Pozostali całkiem już z tego wyrośli. Twardo stąpają po ziemi, a jedyne scenariusze, jakie ich interesują, to te jakie pisze życie. Nawet te bywają jednak niezwykłe i nieprzewidywalne. Na świecie jest bowiem cała masa ludzi obdarzonych dziwnymi umiejętnościami. Gdy o nich słyszymy zwykle kiwamy tylko ze zrozumieniem głową, skrycie myśląc, że to wszystko bzdura na resorach i nie ma w tym ani krztyny prawdy. Nie wszyscy wierzą również w historię 42-letniego Narseha Kumara z Muzzafarnagar w Północnych Indiach.
Mężczyzna, który sam siebie nazywa „Żywą żarówką”, twierdzi, że posiada niezwykły dar. Jak przekonuje prąd nie robi mu żadnej krzywdy, a gdy jest głodny, żywi się energia, którą z niego czerpie. Jak wyjaśnia, by przeżyć nie potrzebuje jedzenia, znajduje je w gniazdku elektrycznym! Im wyższe napięcie, tym więcej energii z niego czerpie. Jak wyznaje, swój dar odkrył przypadkiem. Kiedy przy pracy przez przypadek dotknął niezabezpieczonego niczym przewodu elektrycznego, jednak nic mu się nie stało, odkrył, że posiada jakieś niezwykłe supermoce.

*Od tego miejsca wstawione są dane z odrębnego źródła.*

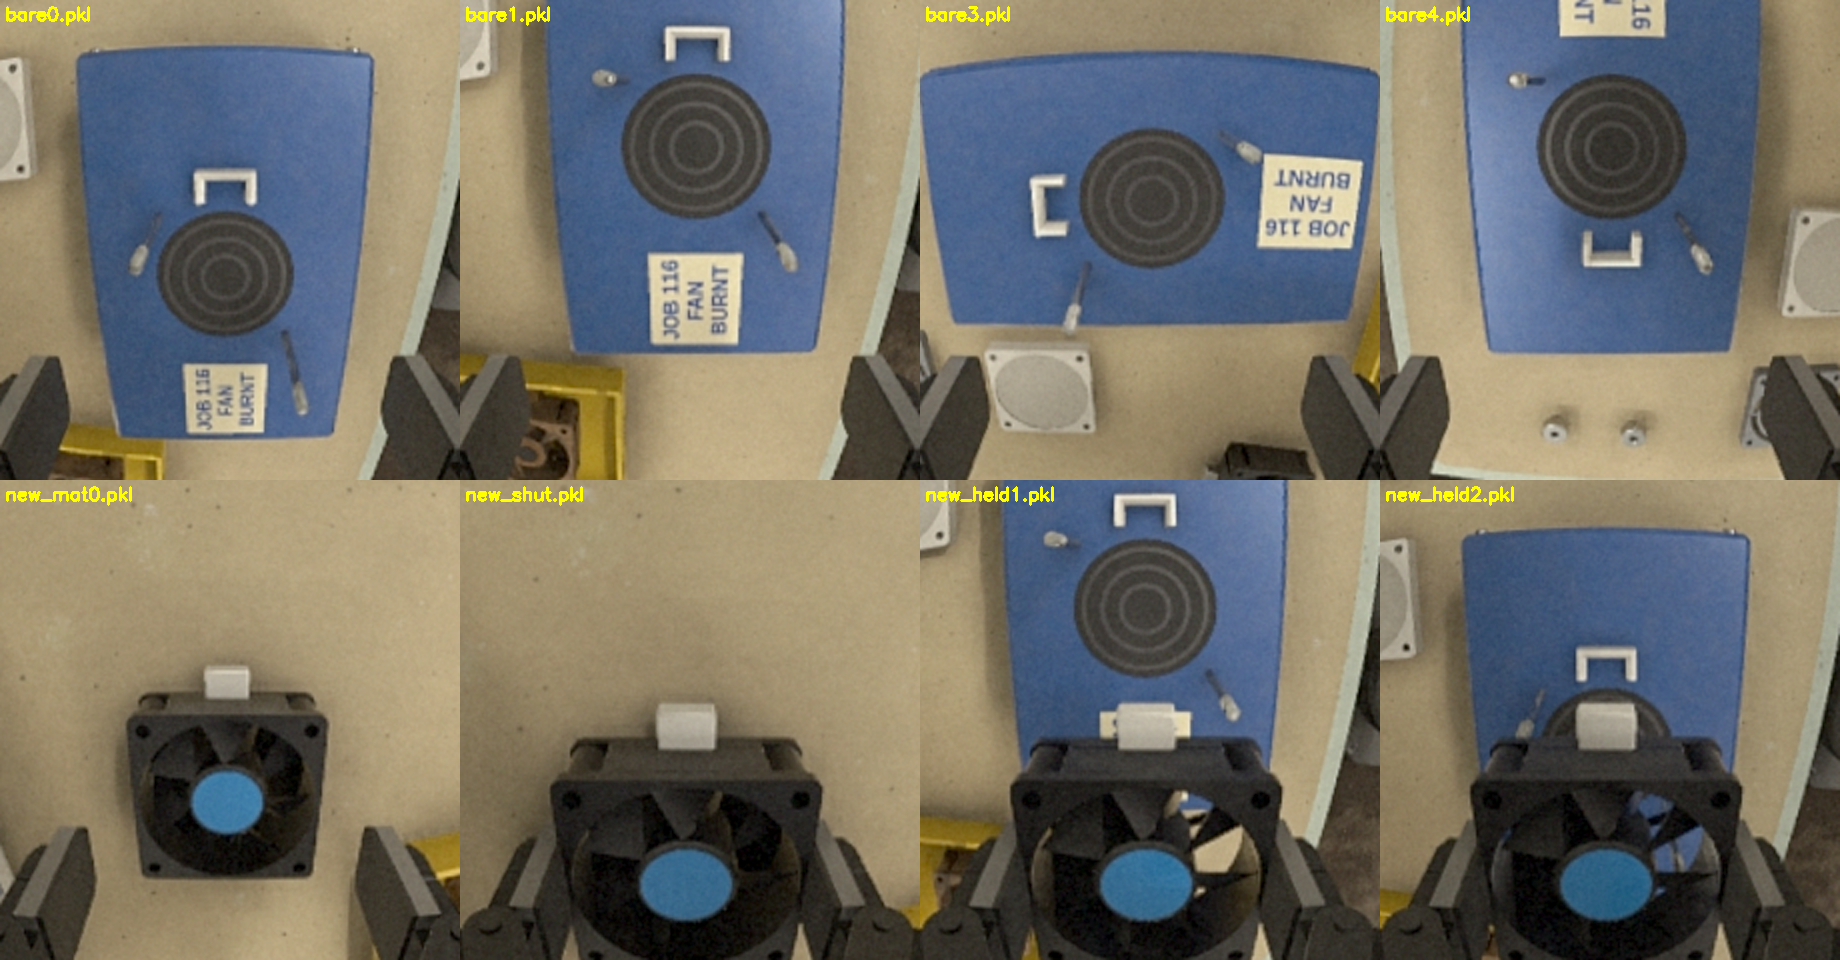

Z czasem zaczął je też wykorzystywać.
Za każdym razem, gdy czuję się głodny, a w domu nie ma nic do jedzenia, łapię za nieizolowane przewody i w ciągu pół godziny czuję się nasycony – przekonuje mężczyzna. – Myślę, że moje ciało składa się już przede wszystkim z energii elektrycznej. To musi być przynajmniej jakieś 80 proc. prądu – dodaje.
Żona mężczyzny boi się trochę wystających zewsząd nieizolowanych kabli, które okalają ich dom, wytrwale znosi jednak obsesję męża. – Może to nie Batman, czy Superman, ale Indyjska Żywa Żarówka, to też nie byle co – śmieje się kobieta.